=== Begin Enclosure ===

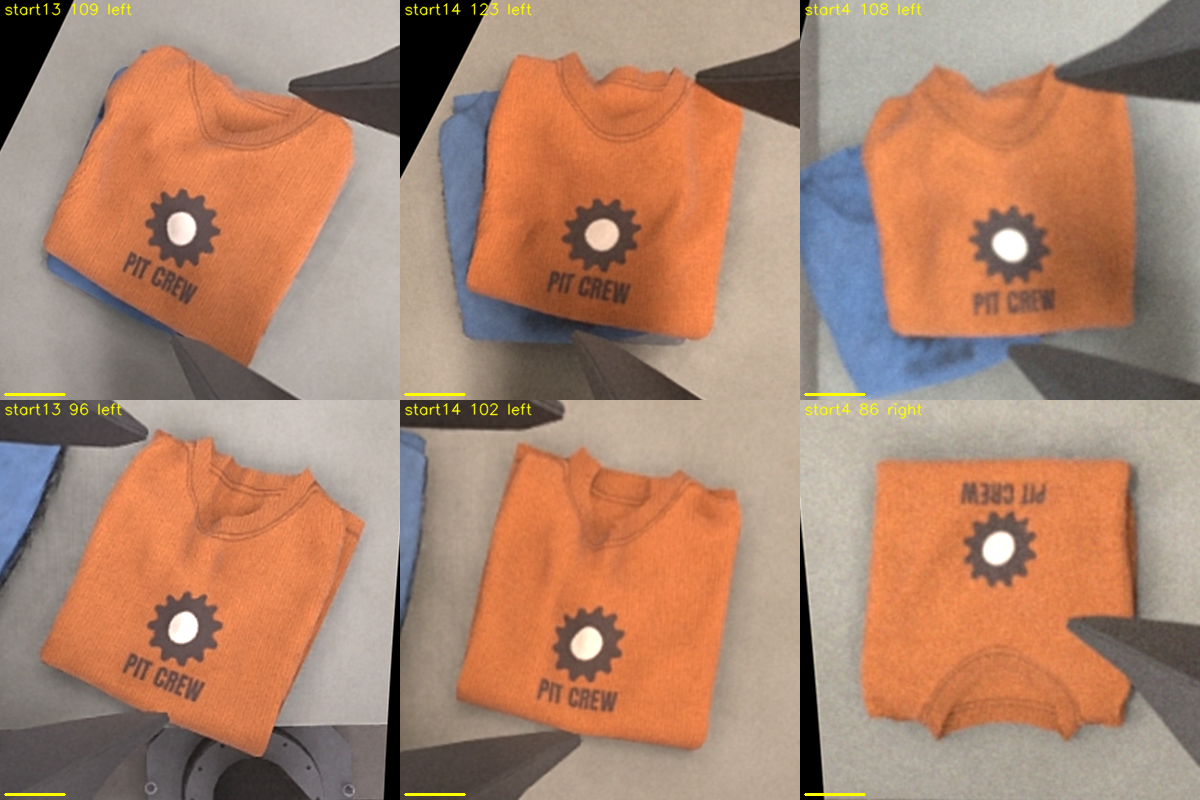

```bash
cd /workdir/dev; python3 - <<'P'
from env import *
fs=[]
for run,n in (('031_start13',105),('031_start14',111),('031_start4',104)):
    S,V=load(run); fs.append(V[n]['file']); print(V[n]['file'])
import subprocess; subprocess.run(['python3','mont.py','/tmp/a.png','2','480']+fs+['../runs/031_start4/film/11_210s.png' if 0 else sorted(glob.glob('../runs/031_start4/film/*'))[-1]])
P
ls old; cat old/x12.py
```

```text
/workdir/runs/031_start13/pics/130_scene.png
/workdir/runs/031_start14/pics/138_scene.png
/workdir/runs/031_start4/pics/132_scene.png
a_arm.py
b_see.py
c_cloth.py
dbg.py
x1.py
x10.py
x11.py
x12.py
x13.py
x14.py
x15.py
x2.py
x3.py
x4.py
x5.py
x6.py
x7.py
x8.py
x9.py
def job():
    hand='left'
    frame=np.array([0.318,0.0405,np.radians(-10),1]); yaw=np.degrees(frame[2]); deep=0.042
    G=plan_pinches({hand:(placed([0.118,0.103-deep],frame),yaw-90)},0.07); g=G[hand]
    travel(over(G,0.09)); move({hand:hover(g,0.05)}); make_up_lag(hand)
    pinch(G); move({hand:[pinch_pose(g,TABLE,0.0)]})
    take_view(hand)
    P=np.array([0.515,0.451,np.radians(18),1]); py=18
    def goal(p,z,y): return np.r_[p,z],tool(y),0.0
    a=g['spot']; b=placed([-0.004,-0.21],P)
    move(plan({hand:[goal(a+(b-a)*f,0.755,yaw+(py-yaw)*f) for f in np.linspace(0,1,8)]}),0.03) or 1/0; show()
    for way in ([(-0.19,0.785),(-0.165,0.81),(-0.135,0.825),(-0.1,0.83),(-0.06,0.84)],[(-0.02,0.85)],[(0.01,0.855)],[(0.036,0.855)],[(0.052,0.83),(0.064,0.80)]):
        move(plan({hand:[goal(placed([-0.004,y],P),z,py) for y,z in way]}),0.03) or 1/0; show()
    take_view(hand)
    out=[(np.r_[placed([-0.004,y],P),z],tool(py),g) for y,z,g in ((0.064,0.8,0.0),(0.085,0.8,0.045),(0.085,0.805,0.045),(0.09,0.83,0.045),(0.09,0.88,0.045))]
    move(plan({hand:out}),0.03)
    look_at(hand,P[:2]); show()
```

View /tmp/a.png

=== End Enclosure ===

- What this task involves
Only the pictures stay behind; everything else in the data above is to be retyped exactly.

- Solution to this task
```bash
cd /workdir/dev; python3 - <<'P'
from env import *
fs=[]
for run,n in (('031_start13',105),('031_start14',111),('031_start4',104)):
    S,V=load(run); fs.append(V[n]['file']); print(V[n]['file'])
import subprocess; subprocess.run(['python3','mont.py','/tmp/a.png','2','480']+fs+['../runs/031_start4/film/11_210s.png' if 0 else sorted(glob.glob('../runs/031_start4/film/*'))[-1]])
P
ls old; cat old/x12.py
```

```text
/workdir/runs/031_start13/pics/130_scene.png
/workdir/runs/031_start14/pics/138_scene.png
/workdir/runs/031_start4/pics/132_scene.png
a_arm.py
b_see.py
c_cloth.py
dbg.py
x1.py
x10.py
x11.py
x12.py
x13.py
x14.py
x15.py
x2.py
x3.py
x4.py
x5.py
x6.py
x7.py
x8.py
x9.py
def job():
    hand='left'
    frame=np.array([0.318,0.0405,np.radians(-10),1]); yaw=np.degrees(frame[2]); deep=0.042
    G=plan_pinches({hand:(placed([0.118,0.103-deep],frame),yaw-90)},0.07); g=G[hand]
    travel(over(G,0.09)); move({hand:hover(g,0.05)}); make_up_lag(hand)
    pinch(G); move({hand:[pinch_pose(g,TABLE,0.0)]})
    take_view(hand)
    P=np.array([0.515,0.451,np.radians(18),1]); py=18
    def goal(p,z,y): return np.r_[p,z],tool(y),0.0
    a=g['spot']; b=placed([-0.004,-0.21],P)
    move(plan({hand:[goal(a+(b-a)*f,0.755,yaw+(py-yaw)*f) for f in np.linspace(0,1,8)]}),0.03) or 1/0; show()
    for way in ([(-0.19,0.785),(-0.165,0.81),(-0.135,0.825),(-0.1,0.83),(-0.06,0.84)],[(-0.02,0.85)],[(0.01,0.855)],[(0.036,0.855)],[(0.052,0.83),(0.064,0.80)]):
        move(plan({hand:[goal(placed([-0.004,y],P),z,py) for y,z in way]}),0.03) or 1/0; show()
    take_view(hand)
    out=[(np.r_[placed([-0.004,y],P),z],tool(py),g) for y,z,g in ((0.064,0.8,0.0),(0.085,0.8,0.045),(0.085,0.805,0.045),(0.09,0.83,0.045),(0.09,0.88,0.045))]
    move(plan({hand:out}),0.03)
    look_at(hand,P[:2]); show()
```

View /tmp/a.png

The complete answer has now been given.